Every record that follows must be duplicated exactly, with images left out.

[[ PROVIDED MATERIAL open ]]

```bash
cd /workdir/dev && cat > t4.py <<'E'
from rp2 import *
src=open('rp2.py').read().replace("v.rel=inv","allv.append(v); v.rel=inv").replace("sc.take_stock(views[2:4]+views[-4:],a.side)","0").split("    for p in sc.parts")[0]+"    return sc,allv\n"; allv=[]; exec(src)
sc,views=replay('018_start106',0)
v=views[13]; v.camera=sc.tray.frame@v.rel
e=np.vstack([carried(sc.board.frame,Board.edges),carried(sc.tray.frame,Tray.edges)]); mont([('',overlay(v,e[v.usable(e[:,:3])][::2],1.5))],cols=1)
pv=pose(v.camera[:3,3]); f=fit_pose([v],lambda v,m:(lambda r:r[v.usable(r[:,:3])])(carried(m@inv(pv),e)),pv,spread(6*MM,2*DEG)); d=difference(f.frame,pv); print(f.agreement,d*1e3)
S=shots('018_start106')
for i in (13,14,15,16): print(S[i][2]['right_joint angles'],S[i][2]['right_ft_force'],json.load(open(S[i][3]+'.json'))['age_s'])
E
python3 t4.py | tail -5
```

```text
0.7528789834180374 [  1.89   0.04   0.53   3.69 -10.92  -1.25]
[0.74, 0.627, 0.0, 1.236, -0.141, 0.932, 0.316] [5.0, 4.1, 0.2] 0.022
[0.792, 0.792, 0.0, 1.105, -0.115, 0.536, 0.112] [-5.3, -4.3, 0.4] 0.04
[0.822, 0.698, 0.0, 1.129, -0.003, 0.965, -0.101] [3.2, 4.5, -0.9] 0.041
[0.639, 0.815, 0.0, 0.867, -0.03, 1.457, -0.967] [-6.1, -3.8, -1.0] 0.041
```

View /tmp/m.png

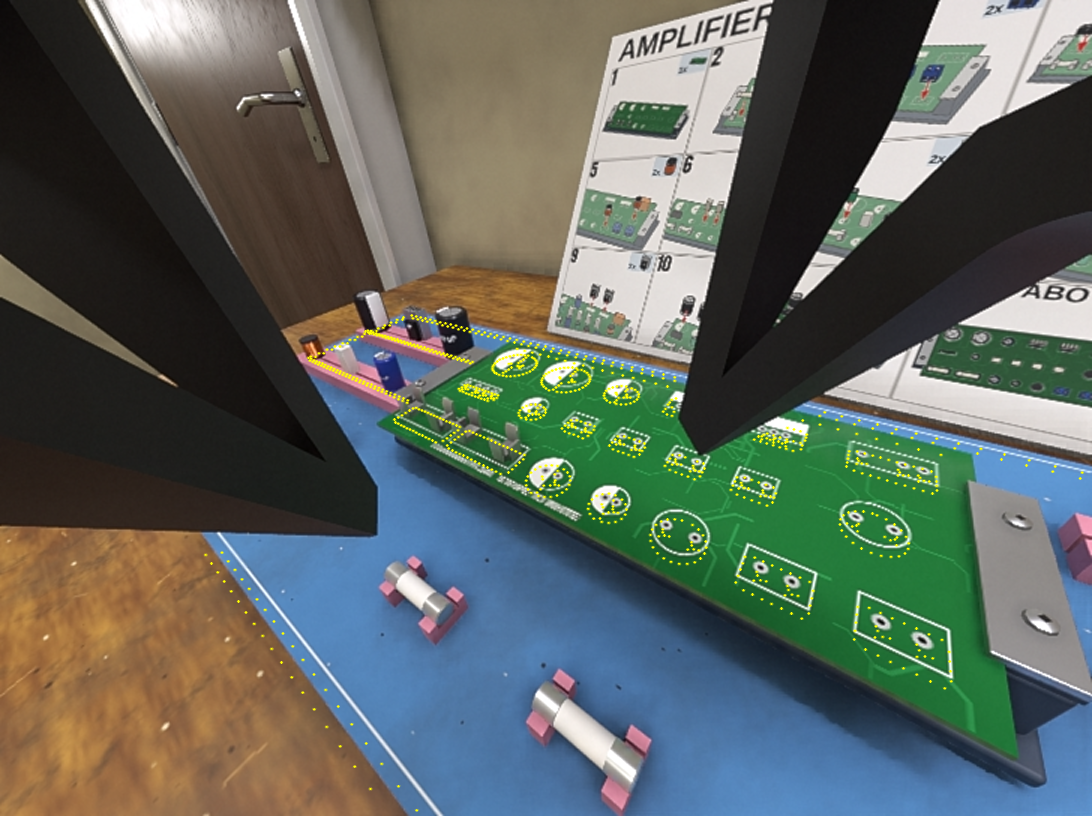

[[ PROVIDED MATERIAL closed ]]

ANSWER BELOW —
```bash
cd /workdir/dev && cat > t4.py <<'E'
from rp2 import *
src=open('rp2.py').read().replace("v.rel=inv","allv.append(v); v.rel=inv").replace("sc.take_stock(views[2:4]+views[-4:],a.side)","0").split("    for p in sc.parts")[0]+"    return sc,allv\n"; allv=[]; exec(src)
sc,views=replay('018_start106',0)
v=views[13]; v.camera=sc.tray.frame@v.rel
e=np.vstack([carried(sc.board.frame,Board.edges),carried(sc.tray.frame,Tray.edges)]); mont([('',overlay(v,e[v.usable(e[:,:3])][::2],1.5))],cols=1)
pv=pose(v.camera[:3,3]); f=fit_pose([v],lambda v,m:(lambda r:r[v.usable(r[:,:3])])(carried(m@inv(pv),e)),pv,spread(6*MM,2*DEG)); d=difference(f.frame,pv); print(f.agreement,d*1e3)
S=shots('018_start106')
for i in (13,14,15,16): print(S[i][2]['right_joint angles'],S[i][2]['right_ft_force'],json.load(open(S[i][3]+'.json'))['age_s'])
E
python3 t4.py | tail -5
```

```text
0.7528789834180374 [  1.89   0.04   0.53   3.69 -10.92  -1.25]
[0.74, 0.627, 0.0, 1.236, -0.141, 0.932, 0.316] [5.0, 4.1, 0.2] 0.022
[0.792, 0.792, 0.0, 1.105, -0.115, 0.536, 0.112] [-5.3, -4.3, 0.4] 0.04
[0.822, 0.698, 0.0, 1.129, -0.003, 0.965, -0.101] [3.2, 4.5, -0.9] 0.041
[0.639, 0.815, 0.0, 0.867, -0.03, 1.457, -0.967] [-6.1, -3.8, -1.0] 0.041
```

View /tmp/m.png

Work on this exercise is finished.